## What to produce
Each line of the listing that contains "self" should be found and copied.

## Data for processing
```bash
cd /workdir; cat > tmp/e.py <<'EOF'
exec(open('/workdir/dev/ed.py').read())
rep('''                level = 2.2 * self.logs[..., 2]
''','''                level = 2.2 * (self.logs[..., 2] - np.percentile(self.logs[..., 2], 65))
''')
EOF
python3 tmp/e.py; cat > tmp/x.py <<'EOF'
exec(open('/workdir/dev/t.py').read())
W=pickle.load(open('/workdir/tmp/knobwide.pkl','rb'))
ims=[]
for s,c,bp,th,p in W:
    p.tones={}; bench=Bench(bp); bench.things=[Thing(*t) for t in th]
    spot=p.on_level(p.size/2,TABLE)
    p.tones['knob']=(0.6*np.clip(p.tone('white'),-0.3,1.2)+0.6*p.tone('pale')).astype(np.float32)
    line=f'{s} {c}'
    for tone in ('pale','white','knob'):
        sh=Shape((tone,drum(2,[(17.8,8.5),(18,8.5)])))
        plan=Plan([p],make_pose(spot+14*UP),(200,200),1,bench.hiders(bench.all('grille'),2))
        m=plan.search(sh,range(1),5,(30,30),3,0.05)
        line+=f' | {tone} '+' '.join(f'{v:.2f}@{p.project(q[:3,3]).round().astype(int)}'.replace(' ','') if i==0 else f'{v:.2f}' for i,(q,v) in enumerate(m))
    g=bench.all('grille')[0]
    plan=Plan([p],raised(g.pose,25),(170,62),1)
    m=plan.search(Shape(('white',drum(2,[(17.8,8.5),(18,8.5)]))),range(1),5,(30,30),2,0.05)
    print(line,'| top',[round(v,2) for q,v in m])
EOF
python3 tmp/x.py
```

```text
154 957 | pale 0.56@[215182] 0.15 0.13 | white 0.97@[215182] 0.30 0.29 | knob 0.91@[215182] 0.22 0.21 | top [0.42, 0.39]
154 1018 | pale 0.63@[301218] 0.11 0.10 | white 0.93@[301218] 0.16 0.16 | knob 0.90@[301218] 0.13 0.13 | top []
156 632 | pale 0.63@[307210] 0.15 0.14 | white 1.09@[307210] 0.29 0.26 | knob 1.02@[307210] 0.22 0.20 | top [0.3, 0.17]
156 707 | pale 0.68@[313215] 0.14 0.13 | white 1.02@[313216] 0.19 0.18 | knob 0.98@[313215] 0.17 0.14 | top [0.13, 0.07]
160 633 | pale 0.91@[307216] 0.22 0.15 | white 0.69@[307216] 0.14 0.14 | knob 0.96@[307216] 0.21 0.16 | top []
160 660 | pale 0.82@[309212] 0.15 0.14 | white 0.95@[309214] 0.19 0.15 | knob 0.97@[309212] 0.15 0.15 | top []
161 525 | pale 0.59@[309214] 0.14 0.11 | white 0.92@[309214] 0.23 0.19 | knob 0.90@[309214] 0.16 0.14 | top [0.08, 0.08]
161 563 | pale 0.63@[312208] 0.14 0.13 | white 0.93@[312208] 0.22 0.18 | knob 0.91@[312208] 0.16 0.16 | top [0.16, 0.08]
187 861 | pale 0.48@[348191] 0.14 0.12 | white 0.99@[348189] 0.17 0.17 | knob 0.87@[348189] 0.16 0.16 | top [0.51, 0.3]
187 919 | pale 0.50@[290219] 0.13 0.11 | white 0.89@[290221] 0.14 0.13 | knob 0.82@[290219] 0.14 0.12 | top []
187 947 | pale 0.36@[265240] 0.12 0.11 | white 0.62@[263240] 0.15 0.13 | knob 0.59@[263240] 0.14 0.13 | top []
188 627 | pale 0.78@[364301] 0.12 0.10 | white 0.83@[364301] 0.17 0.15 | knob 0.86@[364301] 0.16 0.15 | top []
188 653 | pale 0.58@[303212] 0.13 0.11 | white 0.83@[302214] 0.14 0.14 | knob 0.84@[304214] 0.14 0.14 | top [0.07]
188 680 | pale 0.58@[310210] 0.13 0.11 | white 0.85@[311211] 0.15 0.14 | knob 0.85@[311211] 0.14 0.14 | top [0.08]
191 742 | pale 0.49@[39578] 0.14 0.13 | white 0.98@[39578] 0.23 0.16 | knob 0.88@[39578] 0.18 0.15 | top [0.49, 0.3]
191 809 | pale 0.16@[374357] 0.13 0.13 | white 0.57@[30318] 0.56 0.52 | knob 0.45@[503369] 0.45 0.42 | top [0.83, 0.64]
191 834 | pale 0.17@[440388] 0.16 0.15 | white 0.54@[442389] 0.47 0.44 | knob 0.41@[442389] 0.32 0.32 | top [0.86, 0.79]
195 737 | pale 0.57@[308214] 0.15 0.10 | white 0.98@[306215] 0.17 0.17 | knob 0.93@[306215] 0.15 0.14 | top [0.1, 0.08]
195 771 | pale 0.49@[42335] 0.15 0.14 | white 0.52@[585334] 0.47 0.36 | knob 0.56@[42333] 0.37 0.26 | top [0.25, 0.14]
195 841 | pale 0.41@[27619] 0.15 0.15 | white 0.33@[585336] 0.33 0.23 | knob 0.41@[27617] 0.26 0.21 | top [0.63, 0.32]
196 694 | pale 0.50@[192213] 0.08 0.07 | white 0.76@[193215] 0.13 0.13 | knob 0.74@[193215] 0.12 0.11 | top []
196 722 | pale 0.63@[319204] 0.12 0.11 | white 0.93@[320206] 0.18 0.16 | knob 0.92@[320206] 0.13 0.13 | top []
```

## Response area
rep('''                level = 2.2 * self.logs[..., 2]
''','''                level = 2.2 * (self.logs[..., 2] - np.percentile(self.logs[..., 2], 65))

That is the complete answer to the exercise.